I recently needed to overlay a Matplotlib animation on an image in a keynote
presentation. This requires creating an animation with a transparent background
so that only the plot elements are shown. It turns out that this is possible
using the Matplotlib animation objects (note: I’ve only tried this on Mac). The
key elements to doing this are to (1) make the Matplotlib figure background
invisible, (2) save the video using a png codec (yes, the image format), and (3)
to pass keyword arguments through the animation object to the individual
Matplotlib savefig
calls. I’ll show a simple example below of a circle
orbiting in a circle with a trail of points that fade out.
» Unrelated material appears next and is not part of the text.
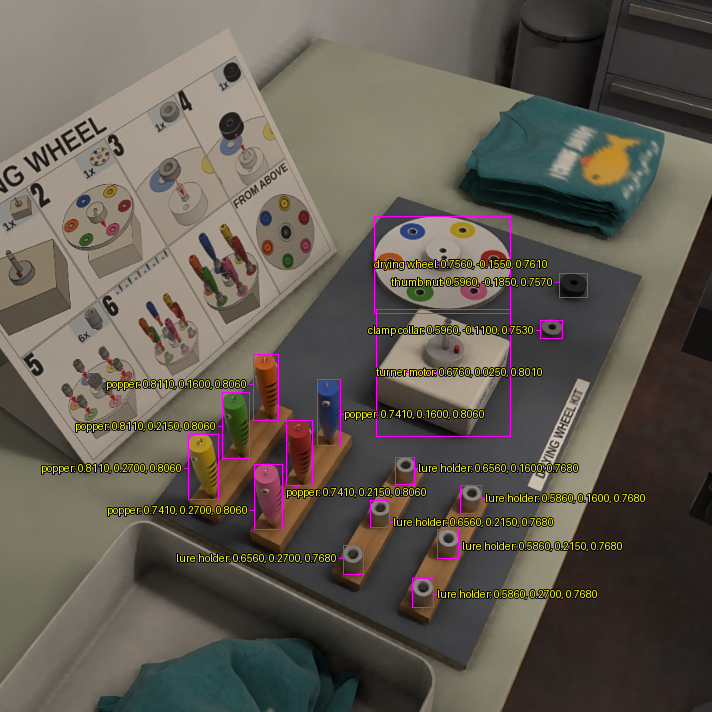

First, some imports:
Input[1]:
# Third-party
from matplotlib import animation
import matplotlib.pyplot as plt
import numpy as np
%matplotlib inline
from IPython.display import HTML
We start by defining how many frames (timesteps) to use in the animation, and how many circles to draw in the trail:
Input[2]:
n_frames = 128
n_trails = 8
The circle will orbit in a circle:
Input[3]:
t = np.linspace(0, 10, n_frames)
x = np.sin(t)
y = np.cos(t)
Finally, the meat of the code containing the calls to Matplotlib:
Input[4]:
fig, ax = plt.subplots(1, 1, figsize=(8, 8))
ax.set_xlim(-1.1, 1.1)
ax.set_ylim(-1.1, 1.1)
# turn off axis spines
ax.xaxis.set_visible(False)
ax.yaxis.set_visible(False)
ax.set_frame_on(False)
# set figure background opacity (alpha) to 0
fig.patch.set_alpha(0.0)
fig.tight_layout()
(pt,) = ax.plot([], [], linestyle="none", marker="o", ms=15, color="r")
trails = []
for i, alpha in enumerate(np.linspace(1.0, 0, n_trails)):
(l,) = ax.plot(
[], [], linestyle="none", marker="o", ms=6, alpha=alpha, c="w", zorder=-1000
)
trails.append(l)
def init():
pt.set_data([], [])
for trail in trails:
trail.set_data([], [])
return (pt,) + tuple(trails)
def update(i):
ix = i - n_trails
pt.set_data(x[i], y[i])
for j, trail in zip(range(len(trails))[::-1], trails):
if ix + j < 0:
continue
trail.set_data(x[ix + j], y[ix + j])
return (pt,) + tuple(trails)
ani = animation.FuncAnimation(
fig, update, n_frames, init_func=init, interval=20, blit=True
)
HTML(ani.to_html5_video())
Output[4]:
Notice the lines that hide the plot elements and make the figure background transparent:
ax.xaxis.set_visible(False)
ax.yaxis.set_visible(False)
ax.set_frame_on(False)
and
fig.patch.set_alpha(0.)
To save the video out with a transparent background, the other critical
arguments are to the save()
call, especially the keyword arguments passed
through via savefig_kwargs
:
Input[5]:
ani.save(
"circle_anim.mov",
codec="png",
dpi=100,
bitrate=-1,
savefig_kwargs={"transparent": True, "facecolor": "none"},
)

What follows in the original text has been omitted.